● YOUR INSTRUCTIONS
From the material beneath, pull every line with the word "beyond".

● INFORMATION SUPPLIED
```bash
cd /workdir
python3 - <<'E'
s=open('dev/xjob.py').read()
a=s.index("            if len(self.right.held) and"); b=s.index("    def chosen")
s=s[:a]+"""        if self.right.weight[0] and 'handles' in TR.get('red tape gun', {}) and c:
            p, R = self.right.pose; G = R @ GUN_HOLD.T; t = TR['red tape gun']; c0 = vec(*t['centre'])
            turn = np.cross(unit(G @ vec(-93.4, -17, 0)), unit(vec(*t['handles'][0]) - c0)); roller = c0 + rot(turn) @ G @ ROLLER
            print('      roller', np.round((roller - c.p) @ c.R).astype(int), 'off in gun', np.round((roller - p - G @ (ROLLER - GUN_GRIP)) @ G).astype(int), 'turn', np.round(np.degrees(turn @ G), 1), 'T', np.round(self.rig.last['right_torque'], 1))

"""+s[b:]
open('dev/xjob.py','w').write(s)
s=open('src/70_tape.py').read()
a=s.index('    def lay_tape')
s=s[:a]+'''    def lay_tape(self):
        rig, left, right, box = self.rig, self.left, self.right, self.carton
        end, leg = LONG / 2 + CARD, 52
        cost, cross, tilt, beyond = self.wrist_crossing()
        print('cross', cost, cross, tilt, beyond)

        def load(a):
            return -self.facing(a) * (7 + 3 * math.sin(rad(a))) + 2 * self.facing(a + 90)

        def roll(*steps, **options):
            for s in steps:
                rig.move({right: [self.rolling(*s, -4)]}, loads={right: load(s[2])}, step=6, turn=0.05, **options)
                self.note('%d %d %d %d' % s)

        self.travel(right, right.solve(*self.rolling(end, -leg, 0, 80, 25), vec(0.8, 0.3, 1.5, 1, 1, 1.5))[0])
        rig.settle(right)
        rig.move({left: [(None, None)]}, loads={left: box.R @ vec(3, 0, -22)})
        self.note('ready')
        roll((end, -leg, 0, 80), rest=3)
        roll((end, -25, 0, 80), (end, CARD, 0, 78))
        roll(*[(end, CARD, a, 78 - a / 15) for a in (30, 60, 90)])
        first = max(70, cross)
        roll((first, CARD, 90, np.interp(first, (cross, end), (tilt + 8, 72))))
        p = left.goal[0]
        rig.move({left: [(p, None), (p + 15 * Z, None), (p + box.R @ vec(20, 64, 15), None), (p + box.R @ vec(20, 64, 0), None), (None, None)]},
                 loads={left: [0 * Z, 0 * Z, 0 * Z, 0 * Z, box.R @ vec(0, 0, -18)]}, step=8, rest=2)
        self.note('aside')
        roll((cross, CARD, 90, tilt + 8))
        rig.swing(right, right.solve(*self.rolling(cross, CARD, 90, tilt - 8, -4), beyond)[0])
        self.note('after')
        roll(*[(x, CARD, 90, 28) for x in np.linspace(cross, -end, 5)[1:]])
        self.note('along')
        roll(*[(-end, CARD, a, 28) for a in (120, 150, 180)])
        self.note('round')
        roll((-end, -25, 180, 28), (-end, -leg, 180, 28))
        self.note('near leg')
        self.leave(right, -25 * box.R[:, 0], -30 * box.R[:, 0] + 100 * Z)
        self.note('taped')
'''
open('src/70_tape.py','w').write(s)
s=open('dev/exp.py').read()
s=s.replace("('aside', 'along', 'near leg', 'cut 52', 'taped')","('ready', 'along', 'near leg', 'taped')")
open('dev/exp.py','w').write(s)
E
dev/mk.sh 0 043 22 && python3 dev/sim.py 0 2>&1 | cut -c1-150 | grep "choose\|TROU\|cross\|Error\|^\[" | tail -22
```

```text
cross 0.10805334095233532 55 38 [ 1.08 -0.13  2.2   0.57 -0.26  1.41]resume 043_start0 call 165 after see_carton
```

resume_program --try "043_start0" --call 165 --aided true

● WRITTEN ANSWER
        cost, cross, tilt, beyond = self.wrist_crossing()
        print('cross', cost, cross, tilt, beyond)
        rig.swing(right, right.solve(*self.rolling(cross, CARD, 90, tilt - 8, -4), beyond)[0])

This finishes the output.